VAS, a true feminist if i ever knew one, has a grip on that.

 
At October 2, 2007 at 7:39 PM, Blogger Law Fairy said...

Dude, there are just too many "off" assumptions in your comment for me to put the energy into composing a full response. It's a great example of truthiness. You have made up your mind, so there's no point in arguing about it. No matter what the facts are, you're going to believe that feminists want women to be victims because SOCIETY teaches women to act weaker (if you knew ANYTHING about feminism you would understand that it stands for the opposite of what you've been misled into thinking it stands for).

Further, pointing to examples of outliers does not make an argument.

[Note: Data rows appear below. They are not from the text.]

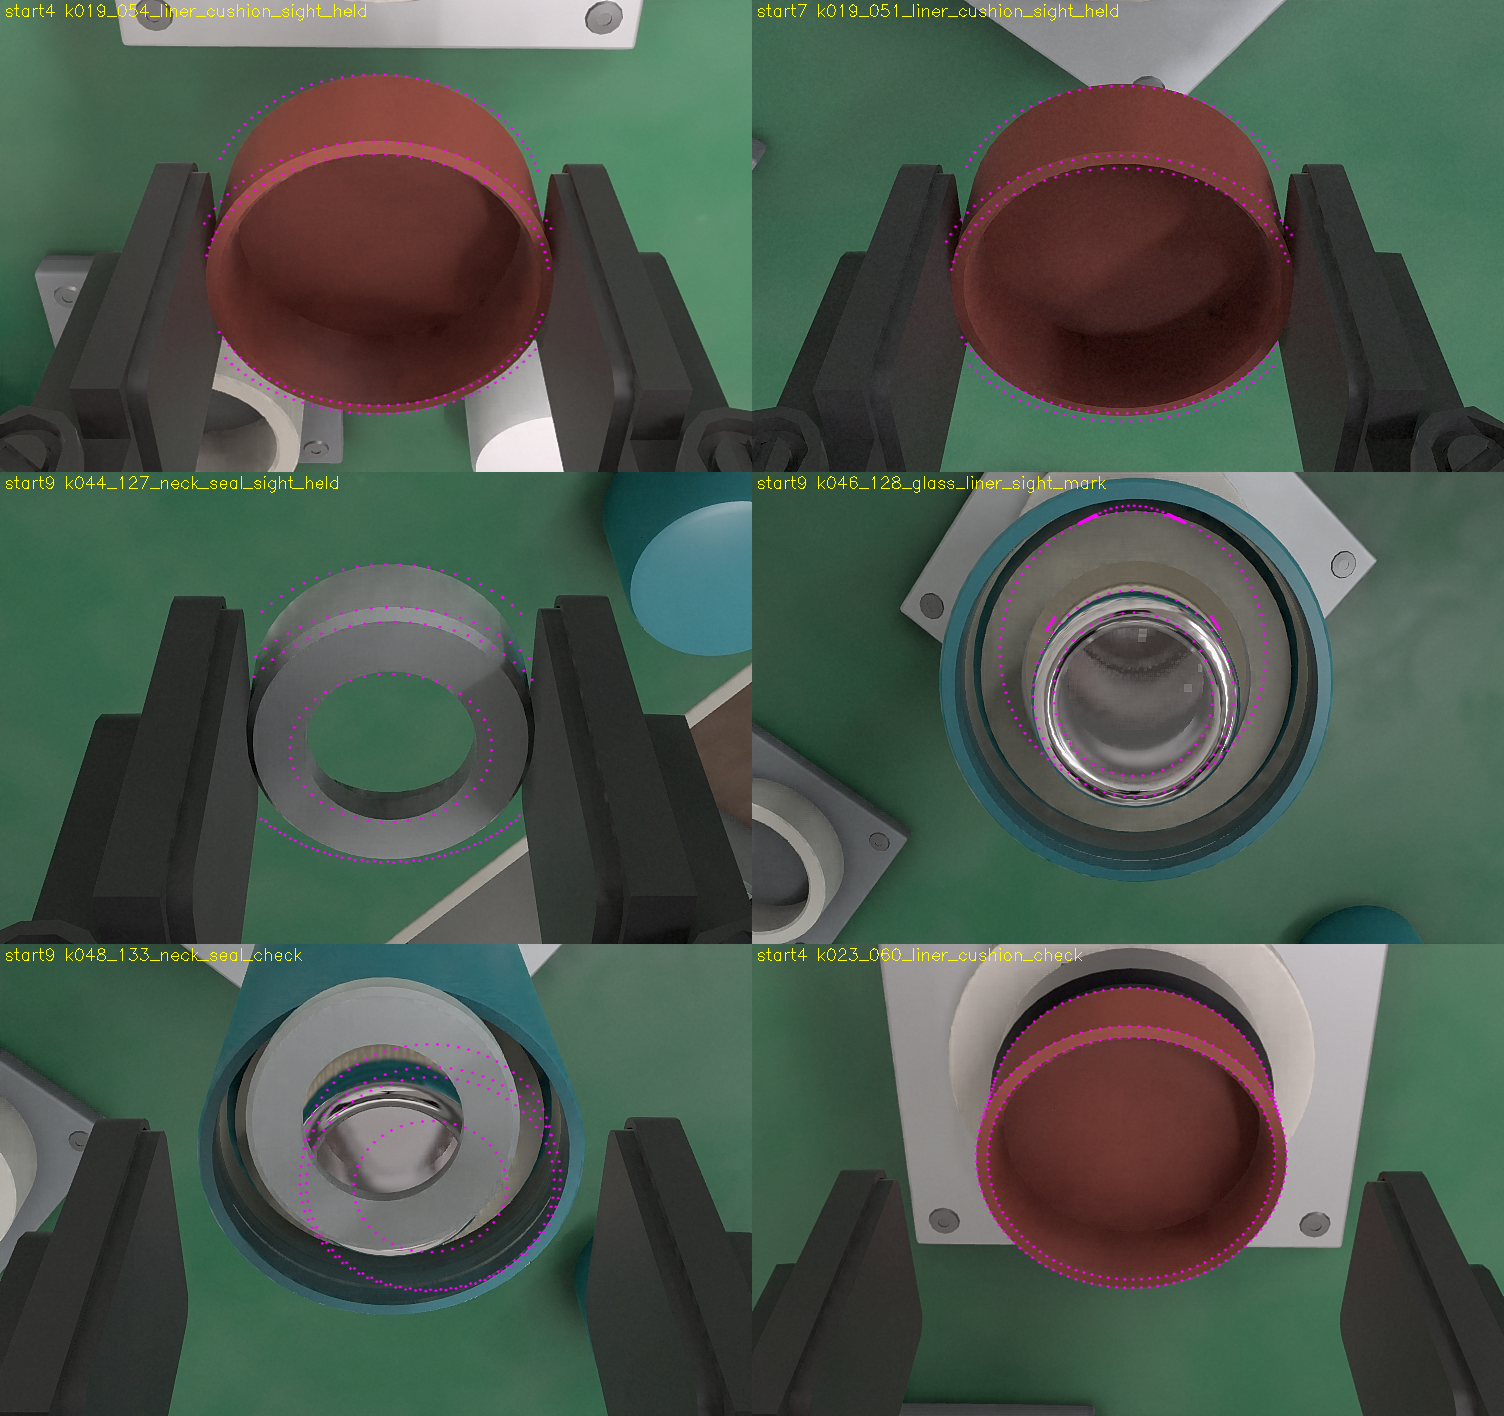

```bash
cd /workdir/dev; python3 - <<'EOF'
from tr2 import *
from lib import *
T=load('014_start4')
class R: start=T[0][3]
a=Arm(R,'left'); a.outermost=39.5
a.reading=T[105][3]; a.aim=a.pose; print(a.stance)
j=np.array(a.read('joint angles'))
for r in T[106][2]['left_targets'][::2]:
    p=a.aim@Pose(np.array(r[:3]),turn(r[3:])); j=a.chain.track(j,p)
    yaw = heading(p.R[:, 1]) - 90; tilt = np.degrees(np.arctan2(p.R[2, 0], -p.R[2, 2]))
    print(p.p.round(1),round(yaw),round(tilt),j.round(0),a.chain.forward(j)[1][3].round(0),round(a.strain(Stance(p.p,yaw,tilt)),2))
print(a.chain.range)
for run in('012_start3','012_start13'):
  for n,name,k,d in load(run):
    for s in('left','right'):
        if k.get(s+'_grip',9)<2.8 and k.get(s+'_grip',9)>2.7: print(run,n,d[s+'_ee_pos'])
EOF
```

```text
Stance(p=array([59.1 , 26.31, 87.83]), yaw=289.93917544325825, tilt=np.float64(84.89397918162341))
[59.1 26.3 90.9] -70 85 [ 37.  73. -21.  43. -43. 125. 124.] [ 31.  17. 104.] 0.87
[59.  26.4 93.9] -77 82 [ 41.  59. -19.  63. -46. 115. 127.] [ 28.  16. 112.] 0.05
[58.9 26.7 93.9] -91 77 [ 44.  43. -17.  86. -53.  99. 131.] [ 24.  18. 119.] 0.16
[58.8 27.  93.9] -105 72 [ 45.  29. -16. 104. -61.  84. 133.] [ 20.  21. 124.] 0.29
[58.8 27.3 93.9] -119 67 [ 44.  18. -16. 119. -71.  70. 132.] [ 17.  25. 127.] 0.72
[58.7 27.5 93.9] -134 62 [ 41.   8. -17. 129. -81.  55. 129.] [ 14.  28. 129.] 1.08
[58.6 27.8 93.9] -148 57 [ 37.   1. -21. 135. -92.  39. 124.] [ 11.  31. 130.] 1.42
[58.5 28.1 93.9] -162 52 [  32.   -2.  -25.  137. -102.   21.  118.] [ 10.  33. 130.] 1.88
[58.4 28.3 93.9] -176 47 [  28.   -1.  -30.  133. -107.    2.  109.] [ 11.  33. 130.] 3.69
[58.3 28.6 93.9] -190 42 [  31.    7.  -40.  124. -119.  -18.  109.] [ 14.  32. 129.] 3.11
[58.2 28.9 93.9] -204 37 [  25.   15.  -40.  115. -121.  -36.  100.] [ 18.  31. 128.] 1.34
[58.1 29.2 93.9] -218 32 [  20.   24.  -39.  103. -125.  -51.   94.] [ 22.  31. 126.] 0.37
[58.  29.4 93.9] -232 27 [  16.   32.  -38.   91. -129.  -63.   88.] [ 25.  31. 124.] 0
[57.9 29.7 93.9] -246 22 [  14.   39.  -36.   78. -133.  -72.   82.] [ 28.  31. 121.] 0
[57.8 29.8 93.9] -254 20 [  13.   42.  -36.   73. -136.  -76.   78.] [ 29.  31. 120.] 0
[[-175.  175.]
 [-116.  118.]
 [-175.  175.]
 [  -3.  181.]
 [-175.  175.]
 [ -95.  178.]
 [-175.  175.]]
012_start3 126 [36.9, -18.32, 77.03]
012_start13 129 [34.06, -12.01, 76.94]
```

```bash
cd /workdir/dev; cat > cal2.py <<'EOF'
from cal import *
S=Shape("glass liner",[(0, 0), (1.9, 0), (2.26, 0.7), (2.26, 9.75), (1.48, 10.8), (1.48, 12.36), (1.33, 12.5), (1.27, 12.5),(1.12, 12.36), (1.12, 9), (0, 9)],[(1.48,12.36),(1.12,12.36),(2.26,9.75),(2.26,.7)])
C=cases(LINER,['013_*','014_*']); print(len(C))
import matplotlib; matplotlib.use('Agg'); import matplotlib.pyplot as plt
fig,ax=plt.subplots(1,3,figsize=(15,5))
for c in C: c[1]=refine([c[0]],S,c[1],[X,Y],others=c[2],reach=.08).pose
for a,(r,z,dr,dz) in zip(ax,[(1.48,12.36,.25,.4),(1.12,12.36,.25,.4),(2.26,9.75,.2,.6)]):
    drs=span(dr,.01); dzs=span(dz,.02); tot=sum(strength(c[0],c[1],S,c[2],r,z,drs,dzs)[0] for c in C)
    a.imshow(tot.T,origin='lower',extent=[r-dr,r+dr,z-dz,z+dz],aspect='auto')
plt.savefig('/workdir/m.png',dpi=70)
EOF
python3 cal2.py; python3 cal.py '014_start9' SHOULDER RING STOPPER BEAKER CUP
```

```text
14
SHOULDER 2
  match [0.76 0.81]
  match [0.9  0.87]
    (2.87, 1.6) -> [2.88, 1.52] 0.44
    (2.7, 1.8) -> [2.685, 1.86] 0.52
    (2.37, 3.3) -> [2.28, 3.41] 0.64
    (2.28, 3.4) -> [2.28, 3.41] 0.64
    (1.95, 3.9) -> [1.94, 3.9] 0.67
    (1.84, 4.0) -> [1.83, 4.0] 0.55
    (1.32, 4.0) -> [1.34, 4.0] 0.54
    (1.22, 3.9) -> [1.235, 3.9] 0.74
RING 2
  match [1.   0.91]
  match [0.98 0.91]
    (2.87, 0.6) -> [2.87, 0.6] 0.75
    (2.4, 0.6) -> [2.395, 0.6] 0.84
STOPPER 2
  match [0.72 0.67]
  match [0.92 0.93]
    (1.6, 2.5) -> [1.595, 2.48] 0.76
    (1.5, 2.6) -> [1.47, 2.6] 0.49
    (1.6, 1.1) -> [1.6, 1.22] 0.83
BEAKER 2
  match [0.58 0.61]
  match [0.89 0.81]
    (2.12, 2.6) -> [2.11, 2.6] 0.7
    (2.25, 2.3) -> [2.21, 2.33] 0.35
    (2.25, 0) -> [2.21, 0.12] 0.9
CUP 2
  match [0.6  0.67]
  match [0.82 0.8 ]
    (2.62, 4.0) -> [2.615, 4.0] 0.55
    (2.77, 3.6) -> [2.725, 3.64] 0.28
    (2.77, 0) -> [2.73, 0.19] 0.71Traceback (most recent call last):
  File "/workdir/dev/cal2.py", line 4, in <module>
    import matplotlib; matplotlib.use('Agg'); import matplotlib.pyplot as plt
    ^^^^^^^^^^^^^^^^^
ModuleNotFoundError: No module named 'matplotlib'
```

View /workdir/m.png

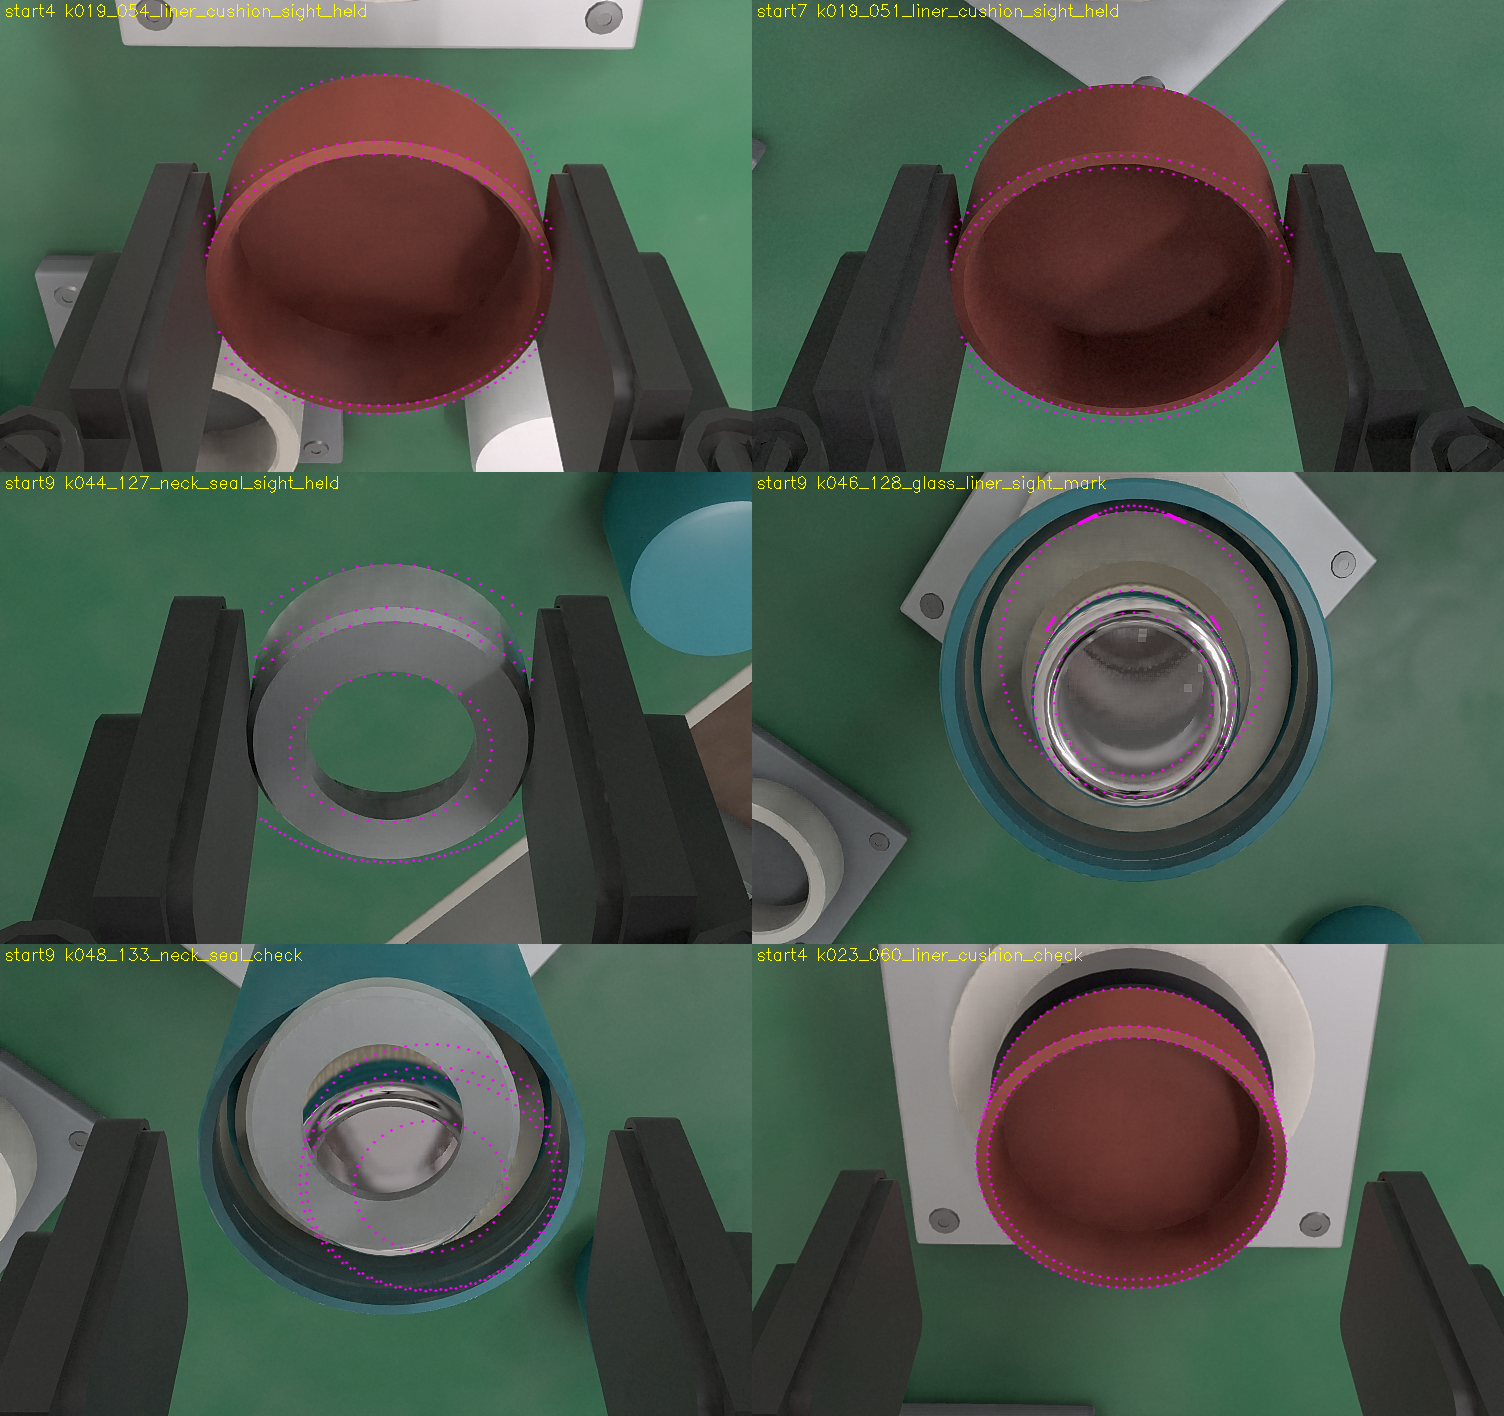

Does the existence of Barack Obama disprove racism? And throwing in non sequitors like the second amendment only obfuscates the real issue.

 
At October 2, 2007 at 7:44 PM, Blogger Law Fairy said...

Also... if VAS is a feminist... and you agree with VAS a lot of the time... then you agree with the feminists. Right?

(Or is it perhaps the case that "feminism" is not so monolithic as you like to pretend it is?)

 
At October 2, 2007 at 7:59 PM, Blogger Gino said...

actually, what i was trying to do was offer examples of what i am trying to convey to you.
no, i dont think one example demonstrates the full reality, but, as an example, i thought it helpful.
either i was wrong, or i do a poor job of illustrating through the typed word.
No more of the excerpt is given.